Maintenant regardez les actifs d’offre. La rentabilité de l’année, c’est le rendement de 100% des actifs d’offre : machine, organisation, marque etc. La question que vous devez vous poser, pour calculer la valeur du capital humain, c’est le poids du capital humain dans le processus de création de valeur. Ce poids est très variable d’une entreprise à l’autre. Pour un cabinet de conseil, l’essentiel des actifs d’offre, c’est le capital humain.

In fine on répartit la contribution à la rentabilité entre les actifs d’offre et de demande. Je vous conseille d’aller voir le livre que j’ai publié (Valoriser le capital immatériel de l’entreprise, Alan Fustec et Bernard Marois, Editions d’Organisation, 2006), c’est très bien expliqué !

N’y a-t-il pas un problème de subjectivité dans les mesures ?
Il y a un problème de subjectivité qui est absolument inéluctable. Mais ce n’est pas parce qu’il persiste qu’il ne faut pas mesurer. Certains critères peuvent être évalués objectivement, pour d’autres ce sera nécessairement subjectif.

Par exemple, si vous êtes expert dans le secteur bancaire, et que vous remarquez qu’à l’intérieur d’une équipe, vous avez 20% de turnover, alors que vous savez que la moyenne du secteur est à 7%, vous pouvez affirmer objectivement qu’il y a un problème.

Mais comment évaluer le climat d’une entreprise ? Là, on compile beaucoup d’informations pour se forger sa propre opinion, mais ce sera nécessairement subjectif. Une première méthodologie consiste à mesurer de nombreux indicateurs : taux d’absentéisme, turnover, nombre de jours de formation, nombre de dossiers aux prud’hommes, etc. Une deuxième méthodologie consiste à réunir des collaborateurs, leur poser séparément les mêmes questions, du type «telle équipe est-elle compétente, un tel peut-il travailler en équipe, sont-ils bons, très bons, moyens, très moyens et pourquoi ?».

Si on obtient le même résultat pour tout le monde, je peux vous assurer qu’il n’y a pas besoin de mesure objective ! Pour moi, faire preuve de subjectivité et de bon sens c’est la même chose. Est-ce qu’un professeur de philosophie ne notera pas ses élèves sous prétexte que la notation dans cette matière est soumise à un fort aléa subjectif ?

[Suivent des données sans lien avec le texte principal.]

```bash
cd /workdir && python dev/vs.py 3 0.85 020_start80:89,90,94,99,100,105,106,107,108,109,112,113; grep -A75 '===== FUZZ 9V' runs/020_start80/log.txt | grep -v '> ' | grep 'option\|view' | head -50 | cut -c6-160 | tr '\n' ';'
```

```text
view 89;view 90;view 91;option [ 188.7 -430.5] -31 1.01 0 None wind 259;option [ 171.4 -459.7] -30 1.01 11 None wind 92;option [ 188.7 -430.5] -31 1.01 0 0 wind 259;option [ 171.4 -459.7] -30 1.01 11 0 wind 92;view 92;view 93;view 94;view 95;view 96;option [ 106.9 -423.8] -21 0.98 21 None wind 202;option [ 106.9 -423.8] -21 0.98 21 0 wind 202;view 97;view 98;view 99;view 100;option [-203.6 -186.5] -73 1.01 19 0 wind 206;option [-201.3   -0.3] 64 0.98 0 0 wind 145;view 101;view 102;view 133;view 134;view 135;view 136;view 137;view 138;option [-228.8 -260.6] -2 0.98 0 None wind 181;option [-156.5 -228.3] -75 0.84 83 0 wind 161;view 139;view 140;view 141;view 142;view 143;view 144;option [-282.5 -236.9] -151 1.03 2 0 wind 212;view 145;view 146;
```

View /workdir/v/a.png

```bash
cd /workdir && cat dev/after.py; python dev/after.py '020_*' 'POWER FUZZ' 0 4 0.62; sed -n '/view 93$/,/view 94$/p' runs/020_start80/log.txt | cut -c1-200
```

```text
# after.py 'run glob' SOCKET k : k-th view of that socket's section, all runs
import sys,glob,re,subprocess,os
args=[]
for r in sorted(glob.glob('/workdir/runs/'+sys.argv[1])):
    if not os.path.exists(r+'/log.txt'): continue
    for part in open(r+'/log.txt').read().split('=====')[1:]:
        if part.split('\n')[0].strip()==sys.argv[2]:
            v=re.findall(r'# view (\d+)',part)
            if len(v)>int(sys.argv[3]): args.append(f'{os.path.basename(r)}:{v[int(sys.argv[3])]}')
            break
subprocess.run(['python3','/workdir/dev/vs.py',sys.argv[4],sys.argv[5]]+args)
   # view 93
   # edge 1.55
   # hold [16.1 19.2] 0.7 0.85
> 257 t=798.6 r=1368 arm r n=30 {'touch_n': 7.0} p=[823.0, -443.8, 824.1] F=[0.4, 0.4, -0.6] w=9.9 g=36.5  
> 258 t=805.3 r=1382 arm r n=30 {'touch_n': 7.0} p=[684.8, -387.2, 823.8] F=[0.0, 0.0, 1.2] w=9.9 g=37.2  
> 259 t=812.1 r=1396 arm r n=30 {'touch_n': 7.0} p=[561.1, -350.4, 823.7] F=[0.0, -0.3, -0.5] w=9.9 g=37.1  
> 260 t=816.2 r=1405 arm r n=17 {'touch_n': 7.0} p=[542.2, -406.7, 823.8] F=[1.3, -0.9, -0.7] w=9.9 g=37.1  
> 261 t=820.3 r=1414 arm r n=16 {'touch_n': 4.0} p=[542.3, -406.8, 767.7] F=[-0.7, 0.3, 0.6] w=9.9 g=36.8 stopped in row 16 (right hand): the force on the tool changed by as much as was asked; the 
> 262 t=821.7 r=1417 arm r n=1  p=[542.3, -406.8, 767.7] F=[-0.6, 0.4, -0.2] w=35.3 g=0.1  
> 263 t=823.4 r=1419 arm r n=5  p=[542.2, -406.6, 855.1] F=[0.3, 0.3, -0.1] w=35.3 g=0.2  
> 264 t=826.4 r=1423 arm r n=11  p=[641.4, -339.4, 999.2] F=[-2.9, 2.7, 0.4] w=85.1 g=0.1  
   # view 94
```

Y a-t-il de bonnes pratiques en matière d’évaluation ?
Il y a beaucoup de bonnes pratiques qui sont réparties chez différents acteurs. Si vous vous intéressez à la valorisation des actifs incorporels, vous allez trouver des gens pointus dans les cabinets d’audit. Cependant là où il y a encore des progrès à faire, tant chez les auditeurs que dans les grandes directions comptables, c’est qu’on immobilise les incorporels trop souvent sans les avoir évalués qualitativement.

Si vous voulez acheter une maison dans tel quartier et dans telle ville, vous vous demandez quel est le prix au mètre carré sans aller voir la maison… Alors qu’il faudrait d’abord se demander si elle est bien orientée, étanche, etc. On n’achète pas un actif sans le tester qualitativement. Beaucoup d’immobilisations incorporelles, aujourd’hui, sont faites sans évaluation qualitative, parce que les financiers négligent le qualitatif.

Propos recueillis par les étudiants du projet collectif «Tribune Sciences-Po de l’économie de l’immatériel».